Paul Van den Abeele, partner at Clifford Chance and co-head of the Luxembourg investment funds practice. (Photo: Clifford Chance)

Paul Van den Abeele, partner at Clifford Chance and co-head of the Luxembourg investment funds practice. (Photo: Clifford Chance)

Retailisation of alternative asset classes is the latest trend hitting the Luxembourg private funds industry. A mass-affluent clientele eager for healthy investment returns are keen to gain exposure to the likes of real estate and infrastructure, but first, funds must navigate Europe’s complex range of national legal, regulatory and tax environments.

Clifford Chance Luxembourg has been working with some of the largest names in global asset management to make this happen across the country’s borders, on a pan-European basis. Products like the US REIT (Real Estate Investment Trusts) have proved popular in America and are attracting increasing quantities of relatively small investments of a few tens of thousands of dollars from individual investors. This phenomenon is called the retailisation of private funds, but this success has yet to be replicated in Europe.

Replicating a passport

There is no ideal off-the-shelf pan-European solution to make this happen. The continent’s AIFMD regulatory regime is focused on cross-border passporting for alternative funds to institutional and professional investors, but is not even targeted at distribution to high net worth individuals. Structures such as the ELTIF, EuVECA and EuSEF created by the EU have proved to be insufficiently flexible. Some investors have turned to options provided through life insurance and pension policies, but these have limited use and are not particularly cost effective.

To create cross-border structures to target retail clients requires a country-by-country approach. While not straightforward, with deep knowledge of local regulatory, legal and tax environments, structures can be created to replicate passporting regimes.

For example, in Germany, the “semi-professional investor” status comes with a steep €200,000 minimum investment before alternative assets can be accessed by private individuals. However, this minimum can be reduced considerably by looking at options other than basic fund vehicles, for instance by combining a debt instrument with a Luxembourg master fund.

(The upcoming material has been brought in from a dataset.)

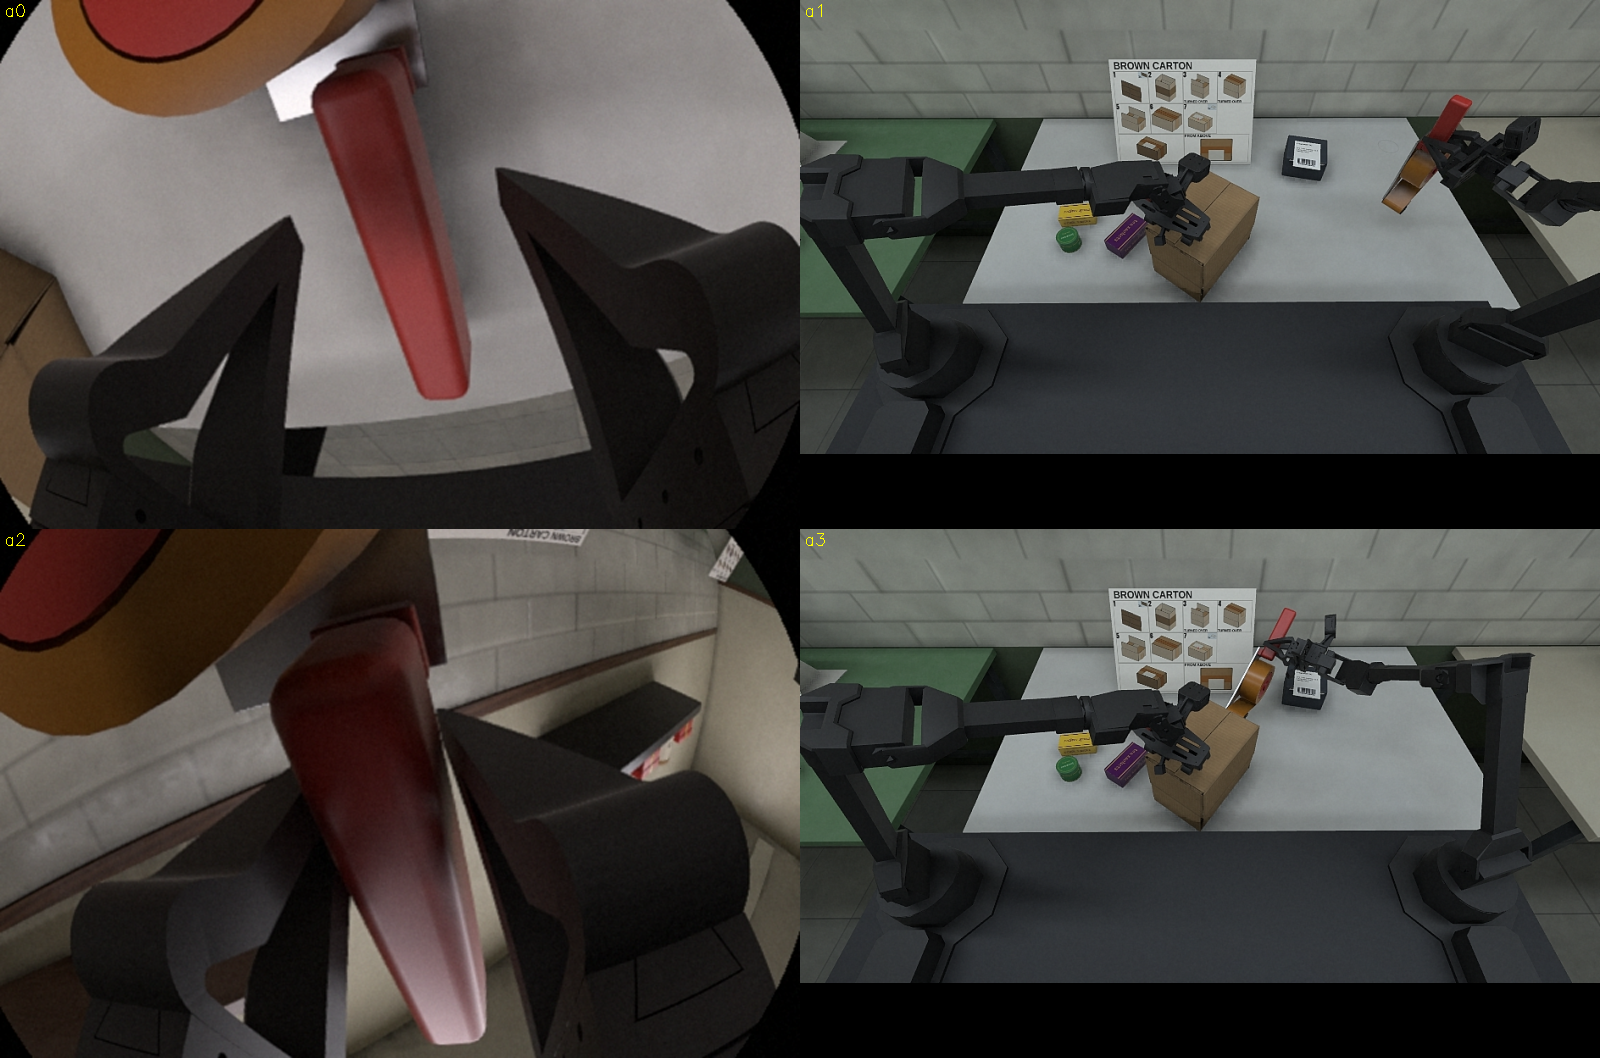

In France, using a feeder fund to manage complicated local authorisation rules can be the right approach. Each jurisdiction has its own characteristics which must be taken into account.

Ideal Luxembourg hub

There’s nowhere better than Luxembourg to manage these complexities to achieve critical mass by creating a central fund hub. Specialists in Luxembourg have years of experience dealing with local regulators, so are well placed to help asset managers and investors achieve cost-effective solutions.

At Clifford Chance in Luxembourg, advising on these pan-European fund solutions for individual investors also means leveraging decades of experience. We are experts in structuring open-ended real estate funds, and we have a strong track record in complex UCITS and so-called NewCITS which feature a portion of alternative investments. This is coupled with our unrivalled international network.

Retail alternative investment has achieved double-digit growth in the US in recent years. This experience is inspiring asset managers to seek to replicate this approach and meet growing demand in Europe.